Narz estimates she has worn out about 15,000 pairs of hose. At an average of three pairs per flight, which is what she said she wears out, and two flights per week, that would place the start of Narz's career at a time when the propeller-driven Lockheed Constellation filled the skies. Narz said that her first flight was in a Martin 202, a 36-passenger twin-propeller airplane built in the 1950s.
Charmed by Narz's sharp, barroom ripostes and cackling laugh, actress Joan Crawford once volunteered to help her serve dinner, perhaps the first time that a movie icon worked the aisles.
And once, Narz consoled Elizabeth Taylor as the actress was flying home after a headline-grabbing breakup with Richard Burton. And there was the time when she had a fling with Cary Grant. "He was a private person, a real gentleman," Narz said, declining to provide further details.
Youthful indiscretions aside, Narz, who has been happily married for more than 30 years to Jack Narz, one of television's original game show hosts, said flying was a far different experience back then.
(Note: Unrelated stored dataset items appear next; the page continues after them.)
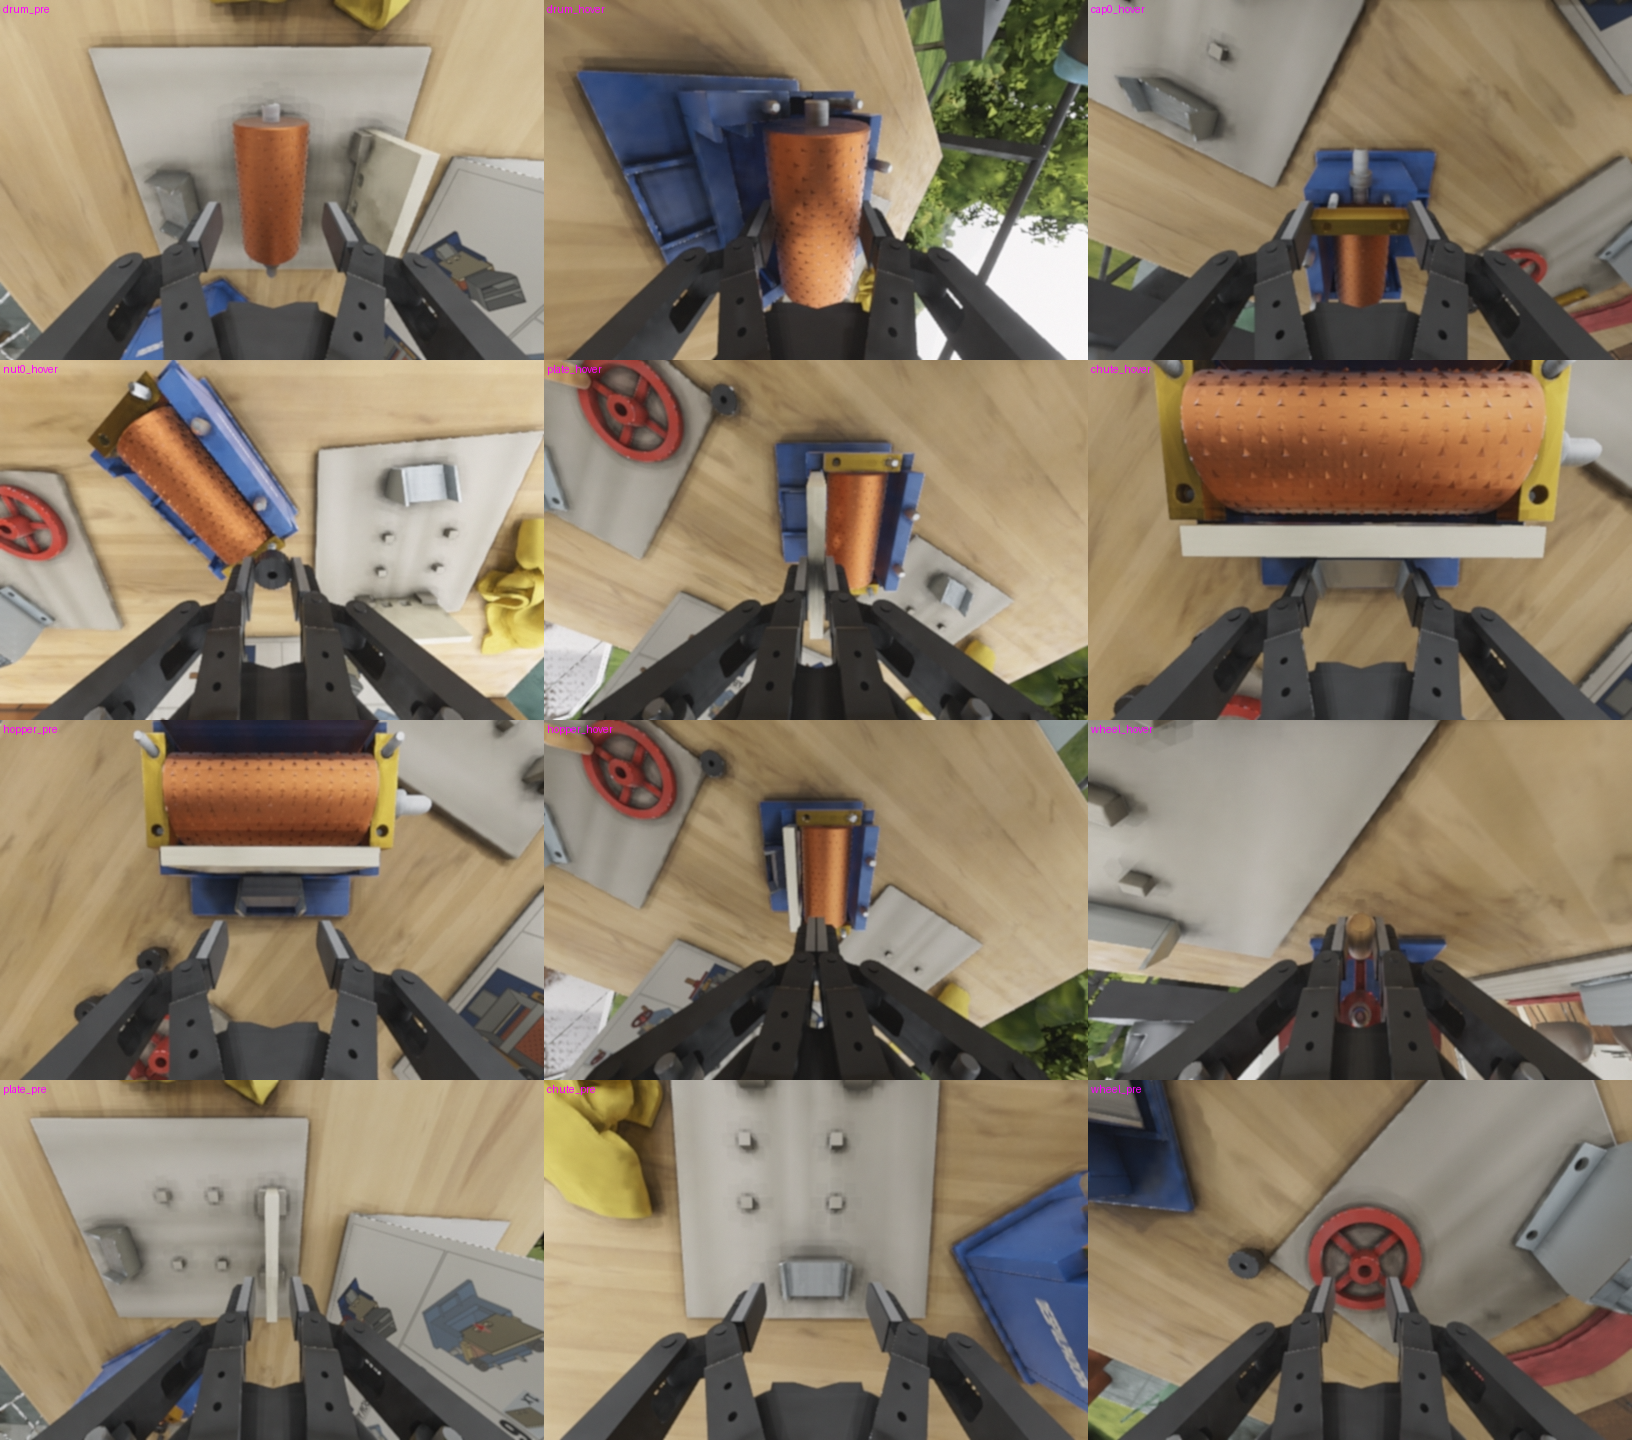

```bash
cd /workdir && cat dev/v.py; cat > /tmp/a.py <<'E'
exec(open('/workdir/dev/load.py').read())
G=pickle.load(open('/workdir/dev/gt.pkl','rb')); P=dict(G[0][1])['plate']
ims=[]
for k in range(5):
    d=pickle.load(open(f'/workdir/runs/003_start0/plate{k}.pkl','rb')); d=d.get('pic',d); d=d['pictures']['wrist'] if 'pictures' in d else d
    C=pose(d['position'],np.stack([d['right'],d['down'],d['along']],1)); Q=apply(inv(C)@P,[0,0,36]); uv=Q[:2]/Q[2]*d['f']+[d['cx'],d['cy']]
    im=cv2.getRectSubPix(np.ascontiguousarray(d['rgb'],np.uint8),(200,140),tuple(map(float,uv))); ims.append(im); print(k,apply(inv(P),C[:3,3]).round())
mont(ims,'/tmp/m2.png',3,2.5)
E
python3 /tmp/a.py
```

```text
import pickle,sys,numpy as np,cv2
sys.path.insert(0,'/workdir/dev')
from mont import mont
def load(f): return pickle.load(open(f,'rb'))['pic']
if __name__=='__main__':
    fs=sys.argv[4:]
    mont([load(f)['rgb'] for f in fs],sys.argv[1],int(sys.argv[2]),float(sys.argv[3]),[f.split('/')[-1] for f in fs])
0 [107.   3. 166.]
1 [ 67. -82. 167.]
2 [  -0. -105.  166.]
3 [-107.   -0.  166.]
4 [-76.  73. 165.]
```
Passengers wore their best suits and dresses, even if it meant sitting on the plane for a cross-country trip that took as long as 10 hours. The "hostesses" were expected to fit a Barbie-like image: blond with blue eyes, wearing a size 6 dress with stockings, hat and white gloves. Long hair was forbidden--short "Kookie" cuts, as they were called, were mandatory. Everyone had to use Revlon's Persian Melon lipstick.